Bogged down by responsibility at their IPL franchises, two of India’s best T20 batters could get to do what they do best in the India squad, writes Rohit Sankar.
KL Rahul is known for dropping quote bombs. The “strike-rate is overrated” comment reached the darkest corners of the T20 milieu, got dissected, invited jeers and rubbed the new-age T20 fans the wrong way. A few nights back, Rahul nonchalantly blitzed a 42-ball 98* in a run-chase of 135 inside 13 overs against current finalists Chennai Super Kings, arguably the most outrageous knock of IPL 2021. He then went on to produce another classic comment that would go into the first chapter of T20 literature: “I feel like I may end up letting the team down if I play the way I want to play.”
It’s a comment that raises a lot of questions about the franchise’s understanding of the format, their team composition and Rahul’s own T20 game. That, however, is only one half of the tale, the vanilla half of the glamorous T20 franchise league where he leads a team that has only twice qualified to the play-offs in its history. At the other end of the spectrum is the national team, where those comments solve a lot of problems.
Rahul’s T20 abilities should never have been in doubt. In 2018, when he finished as the third-highest run-scorer in the tournament, his 659 runs came a strike-rate of 158.4. All but one of his six fifties were scored at a rate of 150-plus. One of them, the fastest fifty ever in IPL, came at a 300-plus strike-rate.
While he has made 600-plus runs in all but one edition of the IPL (even then he made 593 runs) since 2018, the strike-rates have gone down considerably, primarily because Rahul was tasked with anchoring the ship and prioritise wicket preservation.
Most runs for PBKS:
IPL 2019 – KL Rahul (593)
IPL2020 – KL Rahul (670)
IPL2021 – KL Rahul (626)
— Wisden India (@WisdenIndia) October 8, 2021
The additional responsibility of captaincy, one that came to him from the 2020 season, did not help either. A tense Rahul in the dugout has become a familiar sight for spectators. Carrying a team that has struggled to match up with the heavyweights of the league would have only compounded the burden.
Rahul, though, isn’t the only carefree spirit affected by the anchor bug. Rishabh Pant, the playful, reckless beast who reverse laps James Anderson in Test cricket and chirps away happily behind the stumps in whites in Australia, becomes a considerably toned down version of himself in the IPL. At one point around 2018, Pant was arguably among the top tier of batters in the format. Now, he has suffered an extended blip too.
After clocking strike-rates above 160 in three successive seasons between 2017 and 2019, Pant’s strike-rate has gone down to 113.95 in 2020 and 128.5 in 2021. Against spin in particular, Pant has played well within himself, partly due to the fact that Delhi Capitals lack a strong all-rounder or a regular finisher who can balance the side and do the big hitting work later in the death overs.

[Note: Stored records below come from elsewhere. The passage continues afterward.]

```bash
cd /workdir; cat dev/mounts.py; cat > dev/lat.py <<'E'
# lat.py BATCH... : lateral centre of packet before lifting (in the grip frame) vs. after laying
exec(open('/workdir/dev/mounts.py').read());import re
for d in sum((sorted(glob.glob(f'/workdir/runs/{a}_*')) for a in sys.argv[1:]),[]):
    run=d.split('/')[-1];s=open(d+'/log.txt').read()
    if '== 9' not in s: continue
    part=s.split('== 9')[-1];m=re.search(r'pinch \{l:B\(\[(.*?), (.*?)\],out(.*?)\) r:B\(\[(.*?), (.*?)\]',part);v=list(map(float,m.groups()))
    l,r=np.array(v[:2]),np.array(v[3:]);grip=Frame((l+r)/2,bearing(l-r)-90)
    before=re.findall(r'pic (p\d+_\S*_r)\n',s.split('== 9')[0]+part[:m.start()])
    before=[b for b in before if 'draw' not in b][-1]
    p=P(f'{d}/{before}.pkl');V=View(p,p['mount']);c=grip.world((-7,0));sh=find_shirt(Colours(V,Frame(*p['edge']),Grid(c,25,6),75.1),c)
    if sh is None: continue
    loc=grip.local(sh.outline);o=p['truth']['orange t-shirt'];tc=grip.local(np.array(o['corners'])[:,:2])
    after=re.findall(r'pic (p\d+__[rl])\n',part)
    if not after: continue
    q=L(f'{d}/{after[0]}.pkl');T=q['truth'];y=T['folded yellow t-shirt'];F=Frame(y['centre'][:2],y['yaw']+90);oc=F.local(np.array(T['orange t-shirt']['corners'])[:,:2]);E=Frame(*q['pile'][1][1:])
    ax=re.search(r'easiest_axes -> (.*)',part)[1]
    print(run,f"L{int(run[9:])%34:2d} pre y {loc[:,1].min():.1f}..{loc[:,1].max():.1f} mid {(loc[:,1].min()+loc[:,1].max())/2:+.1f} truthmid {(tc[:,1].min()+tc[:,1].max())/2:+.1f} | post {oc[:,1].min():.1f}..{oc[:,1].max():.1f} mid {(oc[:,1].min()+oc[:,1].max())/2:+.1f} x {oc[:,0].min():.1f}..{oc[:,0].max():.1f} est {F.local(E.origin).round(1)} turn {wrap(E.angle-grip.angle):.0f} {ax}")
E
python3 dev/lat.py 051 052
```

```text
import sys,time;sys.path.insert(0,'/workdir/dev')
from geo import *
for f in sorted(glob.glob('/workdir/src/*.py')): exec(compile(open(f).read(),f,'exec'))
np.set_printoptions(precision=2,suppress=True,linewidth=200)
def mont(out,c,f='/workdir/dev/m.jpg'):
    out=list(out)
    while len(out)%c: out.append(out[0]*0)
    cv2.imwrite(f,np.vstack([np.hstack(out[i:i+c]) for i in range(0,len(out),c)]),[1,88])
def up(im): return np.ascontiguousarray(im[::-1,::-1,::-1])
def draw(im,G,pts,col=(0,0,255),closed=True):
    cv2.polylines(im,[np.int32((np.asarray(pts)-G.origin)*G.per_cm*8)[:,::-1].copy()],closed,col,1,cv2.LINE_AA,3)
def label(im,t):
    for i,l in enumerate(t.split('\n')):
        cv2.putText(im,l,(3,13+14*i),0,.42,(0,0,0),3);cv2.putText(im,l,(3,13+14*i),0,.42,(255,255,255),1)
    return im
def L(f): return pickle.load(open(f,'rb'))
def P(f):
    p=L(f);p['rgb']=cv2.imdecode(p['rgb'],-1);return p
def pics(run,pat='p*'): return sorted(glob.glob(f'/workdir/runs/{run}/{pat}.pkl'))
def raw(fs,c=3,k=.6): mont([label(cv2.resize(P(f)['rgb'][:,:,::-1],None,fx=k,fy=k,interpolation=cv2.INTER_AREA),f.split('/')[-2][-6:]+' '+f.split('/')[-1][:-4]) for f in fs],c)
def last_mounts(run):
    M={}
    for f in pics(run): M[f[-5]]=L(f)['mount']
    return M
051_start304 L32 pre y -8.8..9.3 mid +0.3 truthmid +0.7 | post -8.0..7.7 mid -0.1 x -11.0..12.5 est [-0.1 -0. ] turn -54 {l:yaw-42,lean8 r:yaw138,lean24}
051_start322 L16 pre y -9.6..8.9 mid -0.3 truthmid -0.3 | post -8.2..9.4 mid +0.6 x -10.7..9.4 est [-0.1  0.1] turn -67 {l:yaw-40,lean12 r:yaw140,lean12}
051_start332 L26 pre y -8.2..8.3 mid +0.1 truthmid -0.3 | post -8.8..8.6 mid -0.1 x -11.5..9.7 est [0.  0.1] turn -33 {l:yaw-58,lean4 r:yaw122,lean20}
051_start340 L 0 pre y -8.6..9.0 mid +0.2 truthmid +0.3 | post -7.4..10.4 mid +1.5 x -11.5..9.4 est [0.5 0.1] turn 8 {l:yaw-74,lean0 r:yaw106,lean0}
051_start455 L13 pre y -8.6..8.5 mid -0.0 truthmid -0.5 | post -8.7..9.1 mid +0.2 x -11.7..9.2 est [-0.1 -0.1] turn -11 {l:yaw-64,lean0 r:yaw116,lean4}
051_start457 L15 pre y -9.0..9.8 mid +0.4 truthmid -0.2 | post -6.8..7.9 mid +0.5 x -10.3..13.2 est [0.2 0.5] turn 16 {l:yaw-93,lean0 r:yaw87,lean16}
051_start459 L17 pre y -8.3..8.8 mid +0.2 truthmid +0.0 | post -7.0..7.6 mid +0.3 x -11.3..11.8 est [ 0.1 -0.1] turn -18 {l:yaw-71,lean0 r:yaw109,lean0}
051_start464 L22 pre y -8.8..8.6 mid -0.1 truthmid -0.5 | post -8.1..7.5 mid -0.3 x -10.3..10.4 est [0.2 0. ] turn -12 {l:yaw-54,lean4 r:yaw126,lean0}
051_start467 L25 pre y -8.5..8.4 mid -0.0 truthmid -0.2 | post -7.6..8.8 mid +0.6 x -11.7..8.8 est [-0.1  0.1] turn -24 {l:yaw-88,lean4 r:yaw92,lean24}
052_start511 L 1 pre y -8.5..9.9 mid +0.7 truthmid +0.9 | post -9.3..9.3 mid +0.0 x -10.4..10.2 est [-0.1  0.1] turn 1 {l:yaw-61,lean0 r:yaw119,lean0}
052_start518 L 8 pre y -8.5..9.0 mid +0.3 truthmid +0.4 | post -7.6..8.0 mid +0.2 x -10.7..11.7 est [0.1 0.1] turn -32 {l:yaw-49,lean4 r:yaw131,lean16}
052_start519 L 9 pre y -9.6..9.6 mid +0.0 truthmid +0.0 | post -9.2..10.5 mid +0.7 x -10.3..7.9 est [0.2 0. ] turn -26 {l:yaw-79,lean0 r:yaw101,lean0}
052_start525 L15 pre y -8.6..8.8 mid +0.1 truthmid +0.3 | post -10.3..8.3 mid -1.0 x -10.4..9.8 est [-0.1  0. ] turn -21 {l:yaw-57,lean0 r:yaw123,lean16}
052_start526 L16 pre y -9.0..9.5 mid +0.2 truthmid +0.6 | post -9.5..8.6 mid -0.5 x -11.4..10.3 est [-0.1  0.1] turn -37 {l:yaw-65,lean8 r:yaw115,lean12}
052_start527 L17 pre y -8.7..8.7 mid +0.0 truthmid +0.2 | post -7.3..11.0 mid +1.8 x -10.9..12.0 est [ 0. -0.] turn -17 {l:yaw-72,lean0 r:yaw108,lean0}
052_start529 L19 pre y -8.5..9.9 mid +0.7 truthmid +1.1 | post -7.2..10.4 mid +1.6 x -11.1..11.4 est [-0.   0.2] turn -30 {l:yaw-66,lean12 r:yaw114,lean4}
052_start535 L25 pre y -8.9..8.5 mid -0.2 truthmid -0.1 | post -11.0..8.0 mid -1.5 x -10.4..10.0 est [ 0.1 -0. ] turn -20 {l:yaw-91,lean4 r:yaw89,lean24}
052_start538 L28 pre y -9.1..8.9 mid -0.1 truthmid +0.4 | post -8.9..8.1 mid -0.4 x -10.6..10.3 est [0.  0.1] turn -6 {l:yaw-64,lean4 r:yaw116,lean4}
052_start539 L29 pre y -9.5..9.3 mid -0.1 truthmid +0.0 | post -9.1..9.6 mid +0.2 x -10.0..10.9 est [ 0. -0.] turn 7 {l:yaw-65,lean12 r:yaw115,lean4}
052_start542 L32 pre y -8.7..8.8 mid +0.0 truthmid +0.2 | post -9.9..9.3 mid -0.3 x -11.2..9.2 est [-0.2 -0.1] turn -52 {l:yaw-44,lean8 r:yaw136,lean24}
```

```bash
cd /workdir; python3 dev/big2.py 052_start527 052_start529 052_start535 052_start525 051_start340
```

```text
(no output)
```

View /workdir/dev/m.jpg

Pant has had to play the balancing act, and evidently seems affected by the change in his role.
The best T20 batters aren’t just bashers. They who pick their battles and take down their match-ups, while managing to keep the scoreboard ticking if they face a negative match up. Rahul and Pant are proven performers who have aced the format in previous years, but have toned down their approach to suit team requirements in the IPL.
All those strings holding them back get cut in the Indian setup where they are surrounded by two of the best anchors modern limited-overs cricket has seen in Rohit Sharma and Virat Kohli. After the season he has had, Rahul will likely open with Rohit where he will get to be the aggressive half of the opening duo. Pant will have the cushion of a terrific top-order and strong finishers in Hardik Pandya and Ravindra Jadeja and will have the license to kill, something taken away from him in IPL.
It’s scary to think what India are capable of pulling off in this format, even when their team selection is still heavily influenced by ODI cricket. It’s even more surprising that the world does not see the potential. While England and West Indies, who boast of array of big hitters and modern T20 thinking, are outstanding T20 units, India have the best of both worlds.
In Virat and Suryakumar Yadav, India have two very flexible batters capable of adapting to team situations. Rohit , if he takes off, can win matches on his own. Hardik Pandya is world-class in this format as is Jadeja. Imagine this line-up complemented by two dynamic batters who enhance the quality of these batters.
Rahul, the unbridled version of course, perfectly complements Rohit at the top and in fact makes the Mumbai opener an even more dangerous proposition as he will have ample time to settle down. Meanwhile, Pant, armed with the right in this line up to take down every ball from the word go, becomes incredibly dangerous.
While India’s batting line-up and approach have often been criticised in this format, they might just have avoided the minor puddles around team selection and hit upon the perfect recipe to dominate teams in conditions they have now become very familiar with. All they need to become near-invincible is a devil-may-care attitude from two batters truly capable of challenging the best in the format in their roles.